XAS measurements were performed at the 6D, 8C, and 10C beamlines of the Pohang Accelerator Laboratory. The storage ring was operated at an energy of 3 GeV and a beam current of 400 mA. A Si(111) double-crystal monochromator was used to filter the incident photon energy, which was detuned by 30% for the Os L3-edges to remove any high-order harmonics. The samples used for XAS measurements were pelletized in a sample holder. The Athena and Artemis software were used for background removal and normalization of the absorption coefficient and fitting of the Fourier transformed k3-weighted EXAFS spectra, respectively.[39] The amplitude reduction factor (S02) was set at 0.83.[40]
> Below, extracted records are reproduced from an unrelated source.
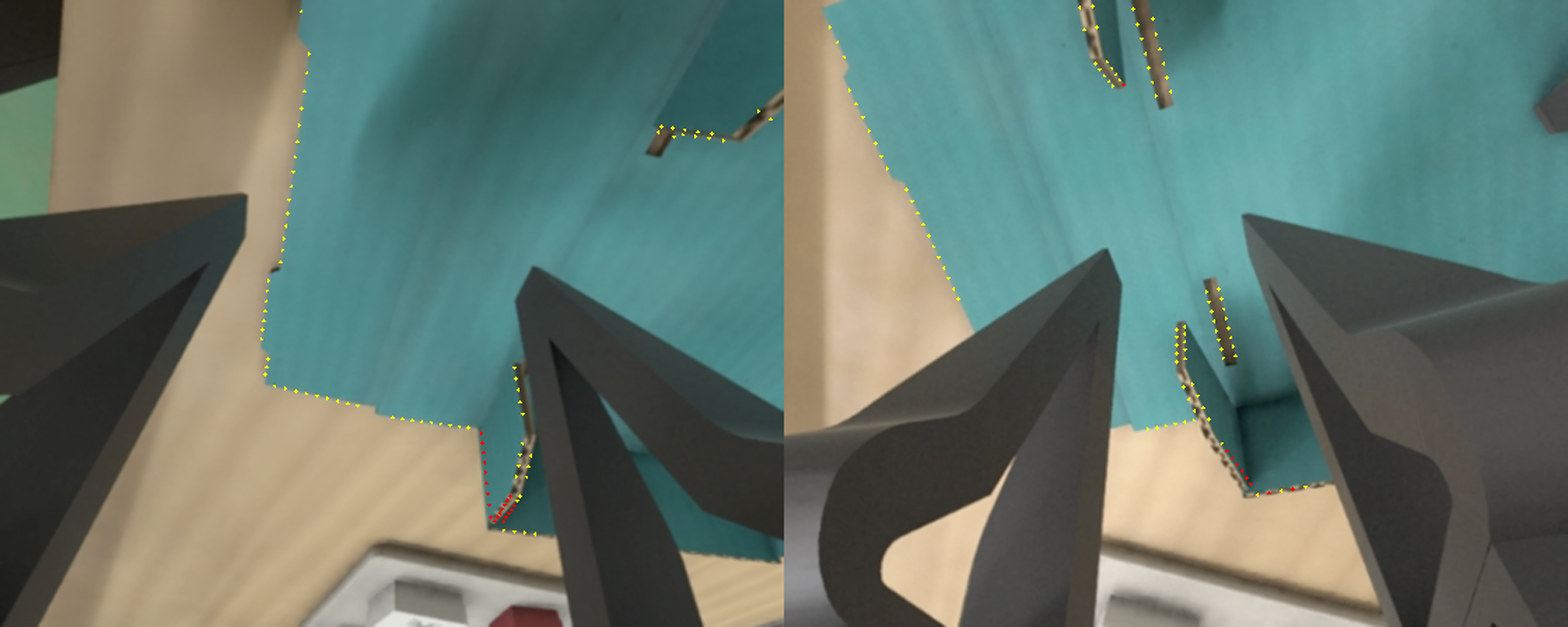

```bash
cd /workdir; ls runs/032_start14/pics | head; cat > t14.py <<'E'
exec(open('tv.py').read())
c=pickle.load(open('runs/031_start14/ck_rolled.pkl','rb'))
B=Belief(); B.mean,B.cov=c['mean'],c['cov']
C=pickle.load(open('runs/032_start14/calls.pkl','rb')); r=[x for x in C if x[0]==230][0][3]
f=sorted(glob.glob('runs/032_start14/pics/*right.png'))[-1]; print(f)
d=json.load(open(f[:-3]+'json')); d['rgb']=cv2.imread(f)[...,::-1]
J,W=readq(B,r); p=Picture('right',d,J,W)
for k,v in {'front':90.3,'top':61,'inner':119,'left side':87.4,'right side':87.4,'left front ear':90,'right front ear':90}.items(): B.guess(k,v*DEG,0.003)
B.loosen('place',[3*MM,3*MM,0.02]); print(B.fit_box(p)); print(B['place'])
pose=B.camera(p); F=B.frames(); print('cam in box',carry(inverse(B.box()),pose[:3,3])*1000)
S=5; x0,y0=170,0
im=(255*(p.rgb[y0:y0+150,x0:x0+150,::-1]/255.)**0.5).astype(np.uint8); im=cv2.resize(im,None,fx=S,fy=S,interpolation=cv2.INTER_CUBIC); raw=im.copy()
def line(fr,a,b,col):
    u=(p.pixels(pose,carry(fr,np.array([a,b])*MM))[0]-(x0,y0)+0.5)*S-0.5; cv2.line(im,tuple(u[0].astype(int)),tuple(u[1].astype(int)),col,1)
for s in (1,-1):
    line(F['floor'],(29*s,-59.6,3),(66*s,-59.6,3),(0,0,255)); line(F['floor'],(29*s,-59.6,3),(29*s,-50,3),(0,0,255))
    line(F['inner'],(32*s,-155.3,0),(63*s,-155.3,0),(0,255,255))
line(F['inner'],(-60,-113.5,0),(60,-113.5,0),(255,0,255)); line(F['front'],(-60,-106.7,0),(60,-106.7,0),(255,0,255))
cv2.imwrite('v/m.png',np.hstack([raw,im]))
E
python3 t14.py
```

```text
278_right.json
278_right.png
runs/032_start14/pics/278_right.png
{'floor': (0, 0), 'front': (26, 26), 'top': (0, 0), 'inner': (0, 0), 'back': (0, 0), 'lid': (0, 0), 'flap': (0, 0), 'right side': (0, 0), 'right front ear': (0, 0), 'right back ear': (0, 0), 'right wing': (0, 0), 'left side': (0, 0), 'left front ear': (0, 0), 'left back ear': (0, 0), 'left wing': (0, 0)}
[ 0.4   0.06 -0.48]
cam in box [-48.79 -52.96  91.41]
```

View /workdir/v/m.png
Temperature-Programmed Oxidation (TPO)

TPO profiles were obtained using a BELCAT II instrument (MicrotracBEL) equipped with a thermal conductivity detector (TCD). Prior to collecting the TPO profiles, 60 mg of each sample was degassed at 400 °C for 1 h (ramping rate of 10 °C min–1) under a He flow to eliminate preadsorbed molecules. After cooling the samples, the TPO experiments were performed under a 50% O2/He gas flow by heating each sample to 400 °C at a ramping rate of 10 °C min–1.

CO Oxidation

CO oxidation was performed in a quartz fixed-bed reactor using 50 mg of the Os catalyst. The temperature was monitored using a thermocouple located inside the reactor. Prior to the measurements, each catalyst was pretreated at 100 °C under an Ar flow for 1 h. The CO oxidation reactions were performed using a feed stream of 2% CO and 4% O2 balanced with Ar. The total flow rate and heating rate were 50 mL min–1 and 5 °C min–1, respectively. The reaction mixture was maintained at each temperature for 10 min under a continuous feed flow to allow it to reach a steady state before each measurement. The obtained product was analyzed using a gas chromatograph (YL-6500) equipped with a Carboxen 1000 column (Supelco) and a TCD. The reaction rates (k) were calculated using the amount of CO2 molecules produced per Os active site per second. The number of Os active sites was determined using the Os contents of the catalysts and ICP-OES experiments. The activation energy of each catalyst was determined from the corresponding Arrhenius plots, for which only the activity data with a CO conversion of less than 20% were considered (kinetic regime).